"It's an expensive solution, but the solution is training," says the private practice cardiologist who practices at MemorialCare's Orange Coast Memorial Medical Center in Fountain Valley, Calif. "Front-load the system with people."
What that means is an organization should provide lots of up-front training of the medical staff in the use of the software before the go-live.
Then, make sure there are enough super users - trained clinicians and support staff - on duty during go-live so physicians and nurses know that help is no more than five minutes away.
"That makes a huge difference," Schiff says. Once a physician gets too frustrated during the early days of using EHRs, they may not fully accept the technology and become a meaningful user, he contends.
MemorialCare medical staff is mandating physicians attend eight hours of training before go-live to maintain their privileges at the hospitals. Some physicians will strongly object and the response must be, "That's fine, but you'll no longer be on staff at this hospital," Schiff says. So far, very few physicians have left; Schiff believes one or two may have left because they were within six months of retirement.
But when physicians first start using EHRs in a real-world environment, they don't remember everything from the training classes. With enough super-users on hand, physicians can get issues resolved quickly and the super users can show them early benefits of the technology, such as how an EHR can speed the generation and completion of orders.
Schiff also advocates strong physician representation when selecting, designing and implementing an EHR. He co-chaired a clinical design advisory group at MemorialCare that included about 15 physicians. The more physicians involved during this period translates into more physician champions an organization will have from the start.

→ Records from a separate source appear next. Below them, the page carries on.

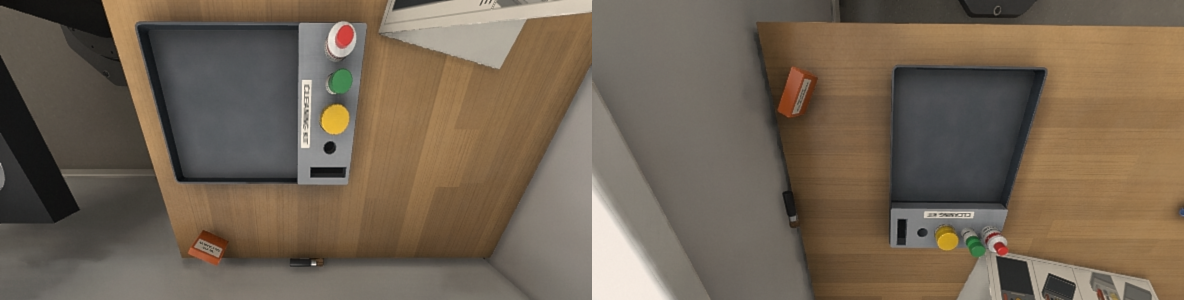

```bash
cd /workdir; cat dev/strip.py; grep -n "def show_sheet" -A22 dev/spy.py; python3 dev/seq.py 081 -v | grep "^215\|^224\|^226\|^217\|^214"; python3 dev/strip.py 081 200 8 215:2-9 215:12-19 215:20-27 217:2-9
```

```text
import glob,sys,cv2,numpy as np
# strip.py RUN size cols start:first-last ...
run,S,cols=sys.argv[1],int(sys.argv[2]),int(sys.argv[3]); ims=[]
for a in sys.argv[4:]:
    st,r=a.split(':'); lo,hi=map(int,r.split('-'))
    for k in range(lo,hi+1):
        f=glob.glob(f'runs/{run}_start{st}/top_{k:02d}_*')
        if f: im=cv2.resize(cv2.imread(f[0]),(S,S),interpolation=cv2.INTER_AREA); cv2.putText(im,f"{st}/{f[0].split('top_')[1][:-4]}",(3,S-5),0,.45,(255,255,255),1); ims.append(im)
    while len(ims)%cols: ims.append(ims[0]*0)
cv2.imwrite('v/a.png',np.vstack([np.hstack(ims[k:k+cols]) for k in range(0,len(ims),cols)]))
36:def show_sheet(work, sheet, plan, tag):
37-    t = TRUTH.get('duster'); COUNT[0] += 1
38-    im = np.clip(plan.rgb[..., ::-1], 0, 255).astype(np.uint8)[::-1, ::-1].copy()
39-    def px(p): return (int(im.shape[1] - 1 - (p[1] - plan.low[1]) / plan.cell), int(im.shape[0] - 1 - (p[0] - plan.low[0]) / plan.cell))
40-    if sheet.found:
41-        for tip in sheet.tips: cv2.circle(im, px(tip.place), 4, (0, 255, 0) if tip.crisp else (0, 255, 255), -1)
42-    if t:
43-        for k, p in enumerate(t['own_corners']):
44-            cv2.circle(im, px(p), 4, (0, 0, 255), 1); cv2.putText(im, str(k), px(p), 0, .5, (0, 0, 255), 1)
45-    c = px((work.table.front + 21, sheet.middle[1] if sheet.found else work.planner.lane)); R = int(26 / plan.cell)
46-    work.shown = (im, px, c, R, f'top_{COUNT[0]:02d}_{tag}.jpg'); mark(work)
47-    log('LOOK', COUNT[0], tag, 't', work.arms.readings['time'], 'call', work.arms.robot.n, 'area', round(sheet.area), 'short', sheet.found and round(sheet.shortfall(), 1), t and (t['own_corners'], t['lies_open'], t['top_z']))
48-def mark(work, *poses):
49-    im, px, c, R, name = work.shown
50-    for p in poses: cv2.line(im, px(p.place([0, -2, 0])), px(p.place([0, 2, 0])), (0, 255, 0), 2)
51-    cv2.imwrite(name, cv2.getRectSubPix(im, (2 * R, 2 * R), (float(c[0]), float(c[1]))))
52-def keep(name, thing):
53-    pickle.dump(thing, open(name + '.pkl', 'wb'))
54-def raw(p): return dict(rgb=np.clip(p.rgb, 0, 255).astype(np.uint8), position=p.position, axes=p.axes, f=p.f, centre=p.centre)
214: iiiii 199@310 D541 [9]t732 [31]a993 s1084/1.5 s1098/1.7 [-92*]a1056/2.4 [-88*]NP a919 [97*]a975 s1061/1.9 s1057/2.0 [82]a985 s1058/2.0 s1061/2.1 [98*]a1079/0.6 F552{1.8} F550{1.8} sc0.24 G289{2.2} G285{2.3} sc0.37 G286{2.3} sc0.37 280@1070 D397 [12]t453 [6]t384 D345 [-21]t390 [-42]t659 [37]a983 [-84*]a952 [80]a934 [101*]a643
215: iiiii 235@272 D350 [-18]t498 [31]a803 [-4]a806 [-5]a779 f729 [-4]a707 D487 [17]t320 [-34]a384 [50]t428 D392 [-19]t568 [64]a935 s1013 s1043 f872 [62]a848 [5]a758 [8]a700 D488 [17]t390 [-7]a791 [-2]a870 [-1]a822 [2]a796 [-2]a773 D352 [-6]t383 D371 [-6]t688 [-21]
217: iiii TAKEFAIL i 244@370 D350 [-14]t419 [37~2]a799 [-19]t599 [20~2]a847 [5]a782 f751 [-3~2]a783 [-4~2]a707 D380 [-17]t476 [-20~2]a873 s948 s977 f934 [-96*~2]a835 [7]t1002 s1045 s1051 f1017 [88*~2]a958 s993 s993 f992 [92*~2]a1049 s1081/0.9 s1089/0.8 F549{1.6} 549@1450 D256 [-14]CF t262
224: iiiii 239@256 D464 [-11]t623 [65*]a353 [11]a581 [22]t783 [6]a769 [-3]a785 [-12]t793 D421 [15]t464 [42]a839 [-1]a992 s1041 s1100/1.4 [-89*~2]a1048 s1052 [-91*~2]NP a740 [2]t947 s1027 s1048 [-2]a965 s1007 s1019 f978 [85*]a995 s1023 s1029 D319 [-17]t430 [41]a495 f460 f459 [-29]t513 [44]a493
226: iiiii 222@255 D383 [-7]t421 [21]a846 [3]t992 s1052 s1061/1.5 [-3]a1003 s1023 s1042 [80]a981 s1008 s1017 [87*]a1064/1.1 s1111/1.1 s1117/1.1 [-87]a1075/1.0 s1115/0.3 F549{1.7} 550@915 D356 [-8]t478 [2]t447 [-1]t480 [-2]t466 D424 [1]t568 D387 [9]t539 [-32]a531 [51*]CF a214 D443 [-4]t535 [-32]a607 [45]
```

But when it comes to implementing an EHR at a physician practice, Schiff advises a slower approach. His private practice automated records six years ago, bringing physicians live one at a time.
The result was only a minor drop in revenue, almost a blip, instead of a substantial disruption by doing a big bang go-live. "It took each doctor two months to get really comfortable with the system," he recalls.
Schiff uses the Dragon speech recognition software of Burlington, Mass.-based Nuance Communications in his practice. He strongly advises hospitals to adopt such technology when putting in an EHR. MemorialCare now is piloting the software at one hospital.
Schiff has seen anecdotal evidence that speech recognition software speeds physician acceptance of EHRs. "Doctors want to express their thoughts in the chart, but by the time I type two sentences I already have a headache and haven't yet said anything."
With speech recognition, he can chart in real-time with the patient participating, then give the patient a printed document that includes such information as a medication list, problem list, and last stress test and cholesterol level. "When I'm finished with my 12 to 14 patients in the morning, I shut my laptop and I'm done."